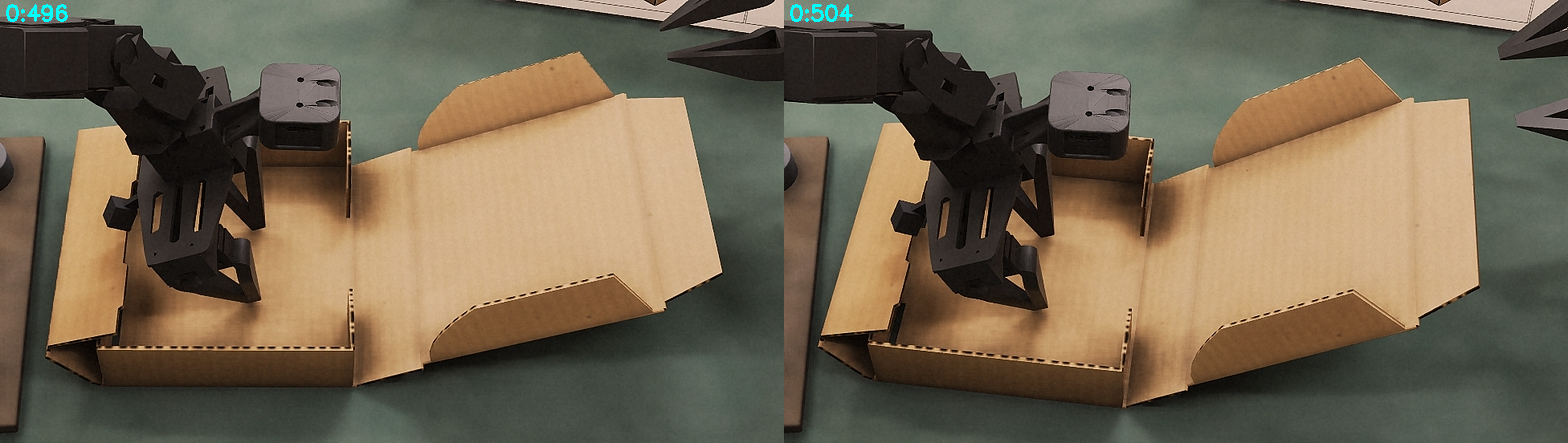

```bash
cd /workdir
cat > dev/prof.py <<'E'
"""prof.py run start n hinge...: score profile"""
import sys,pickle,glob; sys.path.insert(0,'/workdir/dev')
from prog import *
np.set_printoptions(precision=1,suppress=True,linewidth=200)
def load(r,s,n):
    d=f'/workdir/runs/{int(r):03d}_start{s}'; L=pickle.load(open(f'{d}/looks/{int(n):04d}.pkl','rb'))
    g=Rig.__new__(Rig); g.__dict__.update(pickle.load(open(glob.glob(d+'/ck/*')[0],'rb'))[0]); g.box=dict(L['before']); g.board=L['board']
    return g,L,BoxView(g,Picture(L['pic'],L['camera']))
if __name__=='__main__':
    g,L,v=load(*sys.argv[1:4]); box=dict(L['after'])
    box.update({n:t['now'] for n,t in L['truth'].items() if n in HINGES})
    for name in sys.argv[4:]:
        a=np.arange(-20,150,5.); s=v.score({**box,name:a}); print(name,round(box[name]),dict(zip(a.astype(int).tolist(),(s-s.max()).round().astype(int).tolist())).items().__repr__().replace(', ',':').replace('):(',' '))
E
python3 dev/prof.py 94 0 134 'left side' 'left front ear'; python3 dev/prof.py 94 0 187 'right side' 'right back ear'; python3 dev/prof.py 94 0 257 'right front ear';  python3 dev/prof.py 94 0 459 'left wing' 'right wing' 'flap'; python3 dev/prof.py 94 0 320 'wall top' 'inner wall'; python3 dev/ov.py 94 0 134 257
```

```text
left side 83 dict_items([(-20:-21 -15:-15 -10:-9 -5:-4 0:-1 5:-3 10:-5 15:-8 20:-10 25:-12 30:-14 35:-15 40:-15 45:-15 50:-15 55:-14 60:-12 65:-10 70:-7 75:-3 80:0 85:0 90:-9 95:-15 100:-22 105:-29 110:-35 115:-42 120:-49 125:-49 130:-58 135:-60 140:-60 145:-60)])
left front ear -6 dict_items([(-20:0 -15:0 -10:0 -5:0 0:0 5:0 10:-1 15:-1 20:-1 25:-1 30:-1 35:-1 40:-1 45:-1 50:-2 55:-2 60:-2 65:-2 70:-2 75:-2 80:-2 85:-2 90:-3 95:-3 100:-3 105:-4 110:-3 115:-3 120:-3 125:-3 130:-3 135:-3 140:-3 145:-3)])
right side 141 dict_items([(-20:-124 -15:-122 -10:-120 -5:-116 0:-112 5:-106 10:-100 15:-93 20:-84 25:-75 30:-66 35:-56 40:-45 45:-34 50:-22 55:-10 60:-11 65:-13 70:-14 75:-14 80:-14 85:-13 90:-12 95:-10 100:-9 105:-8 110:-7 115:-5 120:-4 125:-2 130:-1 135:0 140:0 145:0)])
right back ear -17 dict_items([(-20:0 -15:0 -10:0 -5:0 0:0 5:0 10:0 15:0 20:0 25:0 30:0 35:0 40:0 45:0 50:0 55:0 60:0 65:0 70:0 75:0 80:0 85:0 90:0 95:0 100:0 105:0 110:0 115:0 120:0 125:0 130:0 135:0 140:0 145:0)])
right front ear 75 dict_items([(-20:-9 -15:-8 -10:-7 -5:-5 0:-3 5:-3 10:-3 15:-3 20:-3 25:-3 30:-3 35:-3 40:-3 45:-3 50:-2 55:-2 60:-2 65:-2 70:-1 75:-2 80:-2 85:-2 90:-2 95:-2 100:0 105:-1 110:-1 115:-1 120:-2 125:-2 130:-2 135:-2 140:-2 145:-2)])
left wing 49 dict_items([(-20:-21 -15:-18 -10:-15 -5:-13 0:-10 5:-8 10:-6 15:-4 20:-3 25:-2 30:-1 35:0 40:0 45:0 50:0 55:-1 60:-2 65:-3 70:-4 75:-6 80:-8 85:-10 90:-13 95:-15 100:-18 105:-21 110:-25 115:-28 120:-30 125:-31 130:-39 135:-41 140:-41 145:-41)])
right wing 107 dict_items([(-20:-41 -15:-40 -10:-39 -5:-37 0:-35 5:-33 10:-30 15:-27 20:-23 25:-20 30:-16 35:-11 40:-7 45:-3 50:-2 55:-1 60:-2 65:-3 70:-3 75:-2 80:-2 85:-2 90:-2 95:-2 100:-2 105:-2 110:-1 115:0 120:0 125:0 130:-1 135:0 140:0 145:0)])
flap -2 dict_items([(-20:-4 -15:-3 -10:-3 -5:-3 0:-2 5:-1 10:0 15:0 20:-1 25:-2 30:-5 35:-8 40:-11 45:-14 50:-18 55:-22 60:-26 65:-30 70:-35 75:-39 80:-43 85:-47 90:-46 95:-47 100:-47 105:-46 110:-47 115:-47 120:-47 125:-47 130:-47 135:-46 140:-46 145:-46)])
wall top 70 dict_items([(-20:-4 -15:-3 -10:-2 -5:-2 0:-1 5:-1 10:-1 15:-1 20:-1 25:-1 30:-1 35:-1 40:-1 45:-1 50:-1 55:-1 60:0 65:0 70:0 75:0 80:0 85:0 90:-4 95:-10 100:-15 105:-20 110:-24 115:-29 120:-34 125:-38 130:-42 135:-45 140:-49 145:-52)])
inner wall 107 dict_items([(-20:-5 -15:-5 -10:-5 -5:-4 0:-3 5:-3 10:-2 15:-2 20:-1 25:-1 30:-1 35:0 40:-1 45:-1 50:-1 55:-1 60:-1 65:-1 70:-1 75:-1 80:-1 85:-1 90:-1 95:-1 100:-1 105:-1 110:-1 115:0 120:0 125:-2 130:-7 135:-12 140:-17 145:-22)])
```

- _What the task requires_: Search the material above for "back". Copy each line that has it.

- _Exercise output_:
python3 dev/prof.py 94 0 134 'left side' 'left front ear'; python3 dev/prof.py 94 0 187 'right side' 'right back ear'; python3 dev/prof.py 94 0 257 'right front ear';  python3 dev/prof.py 94 0 459 'left wing' 'right wing' 'flap'; python3 dev/prof.py 94 0 320 'wall top' 'inner wall'; python3 dev/ov.py 94 0 134 257
right back ear -17 dict_items([(-20:0 -15:0 -10:0 -5:0 0:0 5:0 10:0 15:0 20:0 25:0 30:0 35:0 40:0 45:0 50:0 55:0 60:0 65:0 70:0 75:0 80:0 85:0 90:0 95:0 100:0 105:0 110:0 115:0 120:0 125:0 130:0 135:0 140:0 145:0)])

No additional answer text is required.